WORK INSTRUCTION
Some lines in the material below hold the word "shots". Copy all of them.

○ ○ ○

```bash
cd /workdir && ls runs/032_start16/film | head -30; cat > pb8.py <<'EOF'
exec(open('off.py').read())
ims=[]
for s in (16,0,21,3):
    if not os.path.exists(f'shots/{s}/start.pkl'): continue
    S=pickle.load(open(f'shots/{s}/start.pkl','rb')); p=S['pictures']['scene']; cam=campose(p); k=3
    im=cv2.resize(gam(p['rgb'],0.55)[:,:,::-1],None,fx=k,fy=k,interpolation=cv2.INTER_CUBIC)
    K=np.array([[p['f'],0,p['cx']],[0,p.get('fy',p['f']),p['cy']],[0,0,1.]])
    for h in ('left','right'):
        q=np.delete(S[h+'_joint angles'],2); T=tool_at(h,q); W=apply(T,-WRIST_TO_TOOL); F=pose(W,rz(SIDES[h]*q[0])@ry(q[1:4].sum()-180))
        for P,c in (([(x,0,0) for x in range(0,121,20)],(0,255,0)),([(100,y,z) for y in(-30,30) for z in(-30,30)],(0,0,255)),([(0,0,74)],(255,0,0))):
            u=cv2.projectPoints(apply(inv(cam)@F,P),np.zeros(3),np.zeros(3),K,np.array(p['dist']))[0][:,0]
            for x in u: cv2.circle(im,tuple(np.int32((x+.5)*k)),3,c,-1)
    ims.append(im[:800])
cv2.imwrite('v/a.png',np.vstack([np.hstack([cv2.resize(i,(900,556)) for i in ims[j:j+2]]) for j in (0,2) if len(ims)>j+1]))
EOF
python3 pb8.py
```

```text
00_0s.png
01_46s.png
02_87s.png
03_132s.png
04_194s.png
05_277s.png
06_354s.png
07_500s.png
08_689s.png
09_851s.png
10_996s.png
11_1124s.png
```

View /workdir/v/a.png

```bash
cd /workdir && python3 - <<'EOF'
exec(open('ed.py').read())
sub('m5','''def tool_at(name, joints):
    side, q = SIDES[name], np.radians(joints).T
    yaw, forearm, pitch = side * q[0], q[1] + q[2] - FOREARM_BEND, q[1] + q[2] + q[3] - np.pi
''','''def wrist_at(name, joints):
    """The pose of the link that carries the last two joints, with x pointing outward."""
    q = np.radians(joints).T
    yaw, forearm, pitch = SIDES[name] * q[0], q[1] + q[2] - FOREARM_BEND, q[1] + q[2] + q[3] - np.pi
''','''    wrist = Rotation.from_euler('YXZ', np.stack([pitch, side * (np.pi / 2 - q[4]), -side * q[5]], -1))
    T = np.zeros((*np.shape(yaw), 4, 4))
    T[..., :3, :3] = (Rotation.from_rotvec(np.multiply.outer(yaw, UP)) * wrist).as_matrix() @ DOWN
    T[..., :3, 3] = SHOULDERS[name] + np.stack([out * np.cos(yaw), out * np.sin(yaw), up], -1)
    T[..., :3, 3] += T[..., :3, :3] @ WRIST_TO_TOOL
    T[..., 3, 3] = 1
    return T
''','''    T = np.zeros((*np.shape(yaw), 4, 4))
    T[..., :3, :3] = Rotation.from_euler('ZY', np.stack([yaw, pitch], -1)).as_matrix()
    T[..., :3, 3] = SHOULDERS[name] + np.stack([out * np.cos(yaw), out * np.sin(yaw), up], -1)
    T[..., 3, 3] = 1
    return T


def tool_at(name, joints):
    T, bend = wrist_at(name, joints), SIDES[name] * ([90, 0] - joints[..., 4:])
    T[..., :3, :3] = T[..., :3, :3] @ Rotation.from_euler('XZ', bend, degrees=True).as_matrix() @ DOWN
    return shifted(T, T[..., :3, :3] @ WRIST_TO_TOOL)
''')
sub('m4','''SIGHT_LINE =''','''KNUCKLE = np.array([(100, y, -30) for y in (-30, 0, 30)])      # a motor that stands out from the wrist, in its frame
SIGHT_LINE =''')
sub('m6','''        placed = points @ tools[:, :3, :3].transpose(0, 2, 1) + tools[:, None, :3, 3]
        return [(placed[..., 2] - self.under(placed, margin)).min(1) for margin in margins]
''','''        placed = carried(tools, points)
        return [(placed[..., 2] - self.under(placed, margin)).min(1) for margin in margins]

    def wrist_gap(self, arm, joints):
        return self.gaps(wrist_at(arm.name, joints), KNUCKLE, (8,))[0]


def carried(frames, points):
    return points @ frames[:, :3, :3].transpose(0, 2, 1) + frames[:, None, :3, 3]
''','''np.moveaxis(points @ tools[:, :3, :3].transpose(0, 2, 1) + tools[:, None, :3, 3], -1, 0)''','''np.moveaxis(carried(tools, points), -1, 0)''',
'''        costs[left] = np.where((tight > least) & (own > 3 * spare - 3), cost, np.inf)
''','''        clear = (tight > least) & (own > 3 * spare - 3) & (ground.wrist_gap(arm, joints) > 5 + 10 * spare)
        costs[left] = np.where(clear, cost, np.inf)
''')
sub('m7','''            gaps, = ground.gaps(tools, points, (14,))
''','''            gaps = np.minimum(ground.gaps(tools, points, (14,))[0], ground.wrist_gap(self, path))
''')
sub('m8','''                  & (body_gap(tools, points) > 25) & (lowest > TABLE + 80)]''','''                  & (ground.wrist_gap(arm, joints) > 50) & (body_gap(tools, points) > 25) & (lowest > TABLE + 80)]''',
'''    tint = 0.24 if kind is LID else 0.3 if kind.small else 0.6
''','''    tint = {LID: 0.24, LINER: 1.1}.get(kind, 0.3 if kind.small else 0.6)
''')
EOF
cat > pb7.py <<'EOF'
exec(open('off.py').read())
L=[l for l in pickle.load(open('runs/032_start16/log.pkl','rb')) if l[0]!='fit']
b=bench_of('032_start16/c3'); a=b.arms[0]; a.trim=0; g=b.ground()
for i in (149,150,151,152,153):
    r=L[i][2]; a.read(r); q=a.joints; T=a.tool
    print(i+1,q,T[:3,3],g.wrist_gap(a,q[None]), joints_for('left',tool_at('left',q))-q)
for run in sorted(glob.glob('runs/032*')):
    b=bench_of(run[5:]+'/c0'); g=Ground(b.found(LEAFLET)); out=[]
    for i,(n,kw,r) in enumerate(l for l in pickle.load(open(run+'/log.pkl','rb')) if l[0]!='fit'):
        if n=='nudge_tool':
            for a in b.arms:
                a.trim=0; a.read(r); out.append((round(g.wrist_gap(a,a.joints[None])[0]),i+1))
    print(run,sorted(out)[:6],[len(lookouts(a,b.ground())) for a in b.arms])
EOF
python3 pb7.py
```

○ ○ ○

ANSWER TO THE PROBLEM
    if not os.path.exists(f'shots/{s}/start.pkl'): continue
    S=pickle.load(open(f'shots/{s}/start.pkl','rb')); p=S['pictures']['scene']; cam=campose(p); k=3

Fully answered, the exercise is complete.